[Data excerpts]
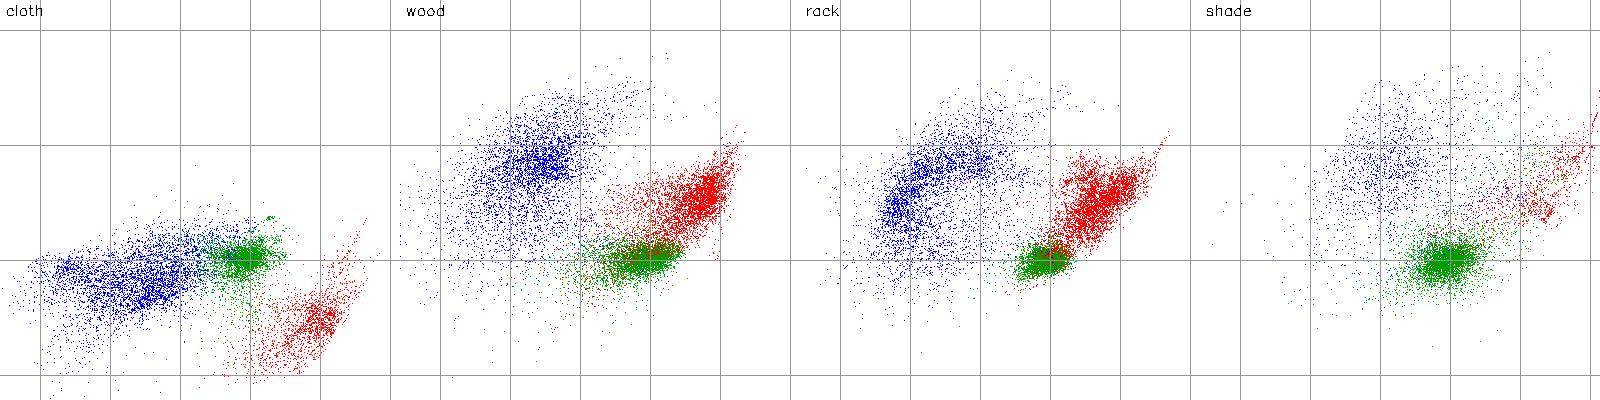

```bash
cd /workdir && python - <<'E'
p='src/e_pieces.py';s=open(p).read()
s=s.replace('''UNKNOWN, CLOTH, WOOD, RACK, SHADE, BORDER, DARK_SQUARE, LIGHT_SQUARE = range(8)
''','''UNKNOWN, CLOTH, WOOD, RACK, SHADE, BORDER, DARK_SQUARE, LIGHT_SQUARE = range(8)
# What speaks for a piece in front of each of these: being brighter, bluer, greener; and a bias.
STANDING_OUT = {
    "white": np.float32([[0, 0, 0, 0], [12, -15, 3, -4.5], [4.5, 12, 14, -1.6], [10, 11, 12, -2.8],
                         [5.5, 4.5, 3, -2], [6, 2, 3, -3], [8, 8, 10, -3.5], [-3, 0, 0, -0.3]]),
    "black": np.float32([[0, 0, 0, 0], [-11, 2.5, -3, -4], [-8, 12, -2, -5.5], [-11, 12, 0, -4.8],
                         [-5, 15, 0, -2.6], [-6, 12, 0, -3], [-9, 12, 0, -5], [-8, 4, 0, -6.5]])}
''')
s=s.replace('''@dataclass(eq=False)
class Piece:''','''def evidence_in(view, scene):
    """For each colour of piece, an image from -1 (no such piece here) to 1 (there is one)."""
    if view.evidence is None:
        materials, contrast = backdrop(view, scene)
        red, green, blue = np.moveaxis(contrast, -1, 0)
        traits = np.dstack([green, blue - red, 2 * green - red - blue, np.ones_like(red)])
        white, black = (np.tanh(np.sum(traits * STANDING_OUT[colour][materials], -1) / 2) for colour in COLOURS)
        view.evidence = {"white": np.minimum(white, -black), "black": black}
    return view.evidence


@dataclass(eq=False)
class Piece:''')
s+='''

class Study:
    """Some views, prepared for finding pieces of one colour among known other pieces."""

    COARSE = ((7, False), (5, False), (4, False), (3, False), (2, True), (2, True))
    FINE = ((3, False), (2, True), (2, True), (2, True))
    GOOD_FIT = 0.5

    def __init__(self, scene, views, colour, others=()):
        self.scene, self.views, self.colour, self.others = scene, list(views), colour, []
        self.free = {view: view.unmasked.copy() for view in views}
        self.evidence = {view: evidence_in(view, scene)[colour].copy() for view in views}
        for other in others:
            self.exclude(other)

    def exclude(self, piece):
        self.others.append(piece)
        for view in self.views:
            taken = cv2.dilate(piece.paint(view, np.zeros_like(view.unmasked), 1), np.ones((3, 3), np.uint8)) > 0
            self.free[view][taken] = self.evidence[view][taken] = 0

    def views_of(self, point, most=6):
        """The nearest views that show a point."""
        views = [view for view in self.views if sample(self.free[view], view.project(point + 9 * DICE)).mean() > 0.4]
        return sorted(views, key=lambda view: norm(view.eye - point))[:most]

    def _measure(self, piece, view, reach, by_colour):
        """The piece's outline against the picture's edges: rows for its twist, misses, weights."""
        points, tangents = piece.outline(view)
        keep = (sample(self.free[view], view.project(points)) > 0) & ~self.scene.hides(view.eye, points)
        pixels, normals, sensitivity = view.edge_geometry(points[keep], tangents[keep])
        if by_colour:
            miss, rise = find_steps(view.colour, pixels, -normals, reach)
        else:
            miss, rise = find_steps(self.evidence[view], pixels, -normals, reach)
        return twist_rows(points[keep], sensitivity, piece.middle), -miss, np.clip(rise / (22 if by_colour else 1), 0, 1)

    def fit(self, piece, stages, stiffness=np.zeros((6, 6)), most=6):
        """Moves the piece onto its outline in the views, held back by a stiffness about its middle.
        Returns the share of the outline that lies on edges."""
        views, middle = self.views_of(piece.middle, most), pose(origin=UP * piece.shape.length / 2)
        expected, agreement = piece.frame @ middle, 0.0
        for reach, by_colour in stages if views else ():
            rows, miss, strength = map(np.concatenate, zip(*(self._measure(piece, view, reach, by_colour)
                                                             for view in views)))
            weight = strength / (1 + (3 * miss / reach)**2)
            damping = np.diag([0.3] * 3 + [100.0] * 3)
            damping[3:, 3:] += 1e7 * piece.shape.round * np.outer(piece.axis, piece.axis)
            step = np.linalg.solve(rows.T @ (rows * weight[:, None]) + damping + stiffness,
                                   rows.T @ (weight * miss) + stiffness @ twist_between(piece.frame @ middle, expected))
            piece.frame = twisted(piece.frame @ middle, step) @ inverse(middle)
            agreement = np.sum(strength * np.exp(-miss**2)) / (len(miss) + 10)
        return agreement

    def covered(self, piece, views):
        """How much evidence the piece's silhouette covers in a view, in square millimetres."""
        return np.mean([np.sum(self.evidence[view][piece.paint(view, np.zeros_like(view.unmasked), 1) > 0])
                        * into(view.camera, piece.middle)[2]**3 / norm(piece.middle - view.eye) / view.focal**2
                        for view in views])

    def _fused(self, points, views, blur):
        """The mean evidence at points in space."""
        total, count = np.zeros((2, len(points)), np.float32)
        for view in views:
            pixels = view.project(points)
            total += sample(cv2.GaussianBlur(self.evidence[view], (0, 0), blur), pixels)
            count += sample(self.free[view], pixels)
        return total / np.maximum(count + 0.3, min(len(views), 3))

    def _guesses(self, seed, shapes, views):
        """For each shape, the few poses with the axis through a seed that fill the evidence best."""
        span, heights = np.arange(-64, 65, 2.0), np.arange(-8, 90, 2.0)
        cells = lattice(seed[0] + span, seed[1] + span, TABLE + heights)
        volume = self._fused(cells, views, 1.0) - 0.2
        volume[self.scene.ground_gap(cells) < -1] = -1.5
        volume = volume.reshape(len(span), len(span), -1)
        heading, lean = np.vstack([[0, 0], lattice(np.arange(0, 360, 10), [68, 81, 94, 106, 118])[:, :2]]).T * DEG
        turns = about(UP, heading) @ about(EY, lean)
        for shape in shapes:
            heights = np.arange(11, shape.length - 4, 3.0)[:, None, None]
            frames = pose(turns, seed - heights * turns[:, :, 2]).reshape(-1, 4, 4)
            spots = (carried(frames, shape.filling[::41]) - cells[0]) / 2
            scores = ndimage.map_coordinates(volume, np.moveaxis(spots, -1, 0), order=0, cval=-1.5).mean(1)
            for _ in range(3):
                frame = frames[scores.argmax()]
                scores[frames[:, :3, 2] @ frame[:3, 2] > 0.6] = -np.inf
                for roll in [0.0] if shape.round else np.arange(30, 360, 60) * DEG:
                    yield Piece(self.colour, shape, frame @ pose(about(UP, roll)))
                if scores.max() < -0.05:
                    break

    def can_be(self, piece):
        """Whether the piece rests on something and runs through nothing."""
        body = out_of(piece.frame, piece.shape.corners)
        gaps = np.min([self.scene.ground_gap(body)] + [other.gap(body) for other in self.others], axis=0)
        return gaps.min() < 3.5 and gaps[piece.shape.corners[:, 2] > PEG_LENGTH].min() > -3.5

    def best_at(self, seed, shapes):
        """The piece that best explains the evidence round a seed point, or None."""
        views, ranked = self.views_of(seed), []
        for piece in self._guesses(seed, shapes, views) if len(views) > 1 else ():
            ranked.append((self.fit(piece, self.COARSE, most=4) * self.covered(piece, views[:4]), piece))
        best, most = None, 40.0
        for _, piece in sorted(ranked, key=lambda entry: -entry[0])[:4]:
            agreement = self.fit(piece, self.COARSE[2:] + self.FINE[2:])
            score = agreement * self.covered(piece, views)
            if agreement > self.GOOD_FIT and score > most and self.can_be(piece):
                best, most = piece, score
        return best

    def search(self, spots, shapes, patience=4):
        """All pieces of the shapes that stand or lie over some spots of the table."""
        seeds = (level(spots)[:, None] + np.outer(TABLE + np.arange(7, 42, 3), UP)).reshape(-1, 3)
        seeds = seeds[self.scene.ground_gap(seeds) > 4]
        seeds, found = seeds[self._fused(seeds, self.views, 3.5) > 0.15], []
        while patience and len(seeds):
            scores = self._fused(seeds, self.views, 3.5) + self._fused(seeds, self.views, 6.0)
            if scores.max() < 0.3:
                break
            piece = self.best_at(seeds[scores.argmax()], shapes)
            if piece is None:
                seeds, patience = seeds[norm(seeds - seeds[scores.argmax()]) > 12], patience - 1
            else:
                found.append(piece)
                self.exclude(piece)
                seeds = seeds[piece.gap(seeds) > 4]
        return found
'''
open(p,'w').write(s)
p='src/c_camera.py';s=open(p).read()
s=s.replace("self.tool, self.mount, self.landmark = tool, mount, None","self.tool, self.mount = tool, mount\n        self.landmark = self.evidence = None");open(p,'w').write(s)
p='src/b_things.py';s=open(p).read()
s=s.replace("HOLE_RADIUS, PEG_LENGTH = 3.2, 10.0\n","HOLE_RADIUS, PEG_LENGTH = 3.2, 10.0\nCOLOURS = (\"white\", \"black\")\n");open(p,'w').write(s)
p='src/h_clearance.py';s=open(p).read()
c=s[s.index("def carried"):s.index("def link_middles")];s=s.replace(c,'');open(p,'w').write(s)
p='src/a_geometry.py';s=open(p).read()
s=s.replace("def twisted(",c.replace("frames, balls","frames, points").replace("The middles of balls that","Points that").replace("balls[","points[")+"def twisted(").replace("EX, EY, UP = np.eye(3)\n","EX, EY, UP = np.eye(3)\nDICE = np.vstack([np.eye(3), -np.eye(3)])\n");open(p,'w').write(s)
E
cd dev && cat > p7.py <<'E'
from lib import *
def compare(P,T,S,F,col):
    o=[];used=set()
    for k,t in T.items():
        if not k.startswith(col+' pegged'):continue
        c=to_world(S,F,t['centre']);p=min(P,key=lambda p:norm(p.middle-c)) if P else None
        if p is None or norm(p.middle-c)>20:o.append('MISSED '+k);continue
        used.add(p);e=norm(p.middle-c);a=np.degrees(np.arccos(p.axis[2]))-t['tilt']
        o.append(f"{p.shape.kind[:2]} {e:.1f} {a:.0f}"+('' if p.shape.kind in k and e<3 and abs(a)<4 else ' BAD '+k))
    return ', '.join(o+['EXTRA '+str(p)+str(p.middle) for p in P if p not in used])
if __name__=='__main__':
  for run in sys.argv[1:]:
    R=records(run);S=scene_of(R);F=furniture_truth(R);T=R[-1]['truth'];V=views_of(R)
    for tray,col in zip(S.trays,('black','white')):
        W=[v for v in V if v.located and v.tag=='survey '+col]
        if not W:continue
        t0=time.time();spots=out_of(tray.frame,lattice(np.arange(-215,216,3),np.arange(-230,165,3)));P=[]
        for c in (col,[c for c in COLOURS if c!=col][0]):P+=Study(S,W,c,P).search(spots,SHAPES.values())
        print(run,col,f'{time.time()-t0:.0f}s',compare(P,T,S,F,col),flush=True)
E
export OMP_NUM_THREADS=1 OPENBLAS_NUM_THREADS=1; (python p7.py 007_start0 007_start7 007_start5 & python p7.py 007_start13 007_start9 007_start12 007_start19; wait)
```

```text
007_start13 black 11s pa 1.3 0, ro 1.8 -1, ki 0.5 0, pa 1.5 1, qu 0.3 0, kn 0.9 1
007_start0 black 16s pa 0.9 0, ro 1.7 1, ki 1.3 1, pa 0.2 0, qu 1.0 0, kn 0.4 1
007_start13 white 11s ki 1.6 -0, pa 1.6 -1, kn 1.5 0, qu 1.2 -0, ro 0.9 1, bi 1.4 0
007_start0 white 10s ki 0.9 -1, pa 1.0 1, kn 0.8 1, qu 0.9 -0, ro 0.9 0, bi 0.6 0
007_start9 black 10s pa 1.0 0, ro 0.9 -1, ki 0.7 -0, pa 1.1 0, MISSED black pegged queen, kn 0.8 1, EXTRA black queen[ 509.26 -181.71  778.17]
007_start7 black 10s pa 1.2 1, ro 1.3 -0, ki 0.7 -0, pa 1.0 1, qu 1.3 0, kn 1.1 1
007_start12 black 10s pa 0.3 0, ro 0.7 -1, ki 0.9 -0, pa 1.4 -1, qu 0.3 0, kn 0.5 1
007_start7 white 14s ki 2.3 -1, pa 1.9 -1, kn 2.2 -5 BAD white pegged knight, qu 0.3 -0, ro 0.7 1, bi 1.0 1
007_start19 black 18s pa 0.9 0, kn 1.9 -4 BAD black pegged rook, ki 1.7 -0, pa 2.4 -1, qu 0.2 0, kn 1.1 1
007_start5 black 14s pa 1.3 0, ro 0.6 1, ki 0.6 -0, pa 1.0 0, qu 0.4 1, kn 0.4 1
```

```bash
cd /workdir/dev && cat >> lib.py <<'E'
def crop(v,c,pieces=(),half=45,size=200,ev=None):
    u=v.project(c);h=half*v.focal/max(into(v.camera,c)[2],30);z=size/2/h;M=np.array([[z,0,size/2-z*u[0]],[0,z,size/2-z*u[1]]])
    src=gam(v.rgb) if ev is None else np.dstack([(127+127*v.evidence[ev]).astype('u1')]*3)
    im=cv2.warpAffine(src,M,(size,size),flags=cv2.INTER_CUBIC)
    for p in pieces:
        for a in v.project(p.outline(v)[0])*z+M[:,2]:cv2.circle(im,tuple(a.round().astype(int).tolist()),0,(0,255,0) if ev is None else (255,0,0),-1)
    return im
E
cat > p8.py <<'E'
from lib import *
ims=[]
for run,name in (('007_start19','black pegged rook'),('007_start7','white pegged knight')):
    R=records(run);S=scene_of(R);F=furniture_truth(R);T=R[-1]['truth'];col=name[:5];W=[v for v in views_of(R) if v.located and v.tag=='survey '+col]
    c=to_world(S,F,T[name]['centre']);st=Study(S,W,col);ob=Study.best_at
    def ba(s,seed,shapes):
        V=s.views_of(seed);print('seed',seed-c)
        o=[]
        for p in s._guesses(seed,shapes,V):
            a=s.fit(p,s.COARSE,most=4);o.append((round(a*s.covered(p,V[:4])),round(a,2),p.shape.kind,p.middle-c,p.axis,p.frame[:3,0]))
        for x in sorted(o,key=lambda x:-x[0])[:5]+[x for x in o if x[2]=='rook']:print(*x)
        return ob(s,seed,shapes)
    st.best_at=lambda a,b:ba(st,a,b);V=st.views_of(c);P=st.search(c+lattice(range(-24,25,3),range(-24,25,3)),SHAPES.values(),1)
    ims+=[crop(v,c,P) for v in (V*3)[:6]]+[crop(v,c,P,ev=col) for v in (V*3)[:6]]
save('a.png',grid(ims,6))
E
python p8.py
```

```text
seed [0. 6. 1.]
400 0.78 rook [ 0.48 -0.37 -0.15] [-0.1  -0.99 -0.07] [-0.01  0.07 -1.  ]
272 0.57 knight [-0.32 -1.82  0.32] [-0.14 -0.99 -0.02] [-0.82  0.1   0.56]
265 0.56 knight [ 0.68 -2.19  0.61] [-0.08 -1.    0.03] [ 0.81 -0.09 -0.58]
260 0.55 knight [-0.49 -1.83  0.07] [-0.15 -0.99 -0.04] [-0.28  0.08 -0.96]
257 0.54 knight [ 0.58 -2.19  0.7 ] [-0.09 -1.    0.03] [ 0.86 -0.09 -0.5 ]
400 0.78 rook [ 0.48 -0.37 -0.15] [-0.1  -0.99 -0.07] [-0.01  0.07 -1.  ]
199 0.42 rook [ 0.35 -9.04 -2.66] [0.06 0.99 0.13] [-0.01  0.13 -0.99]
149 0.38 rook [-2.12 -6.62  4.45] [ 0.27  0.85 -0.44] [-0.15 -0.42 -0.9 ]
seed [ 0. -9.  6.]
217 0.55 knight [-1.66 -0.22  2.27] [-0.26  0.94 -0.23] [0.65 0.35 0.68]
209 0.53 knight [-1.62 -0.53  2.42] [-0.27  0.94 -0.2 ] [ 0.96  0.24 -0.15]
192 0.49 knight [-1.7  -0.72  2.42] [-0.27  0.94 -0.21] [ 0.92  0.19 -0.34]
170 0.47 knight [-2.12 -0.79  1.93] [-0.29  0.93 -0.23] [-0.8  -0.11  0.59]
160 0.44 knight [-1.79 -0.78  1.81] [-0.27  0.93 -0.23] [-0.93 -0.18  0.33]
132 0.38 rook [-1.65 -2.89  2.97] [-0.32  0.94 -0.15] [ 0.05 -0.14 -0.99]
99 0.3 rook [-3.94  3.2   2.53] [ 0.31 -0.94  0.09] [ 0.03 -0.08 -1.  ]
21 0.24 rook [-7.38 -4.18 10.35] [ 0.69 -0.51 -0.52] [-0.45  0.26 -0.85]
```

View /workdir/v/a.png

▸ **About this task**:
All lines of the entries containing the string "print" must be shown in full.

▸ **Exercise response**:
        print(run,col,f'{time.time()-t0:.0f}s',compare(P,T,S,F,col),flush=True)
        V=s.views_of(seed);print('seed',seed-c)
        for x in sorted(o,key=lambda x:-x[0])[:5]+[x for x in o if x[2]=='rook']:print(*x)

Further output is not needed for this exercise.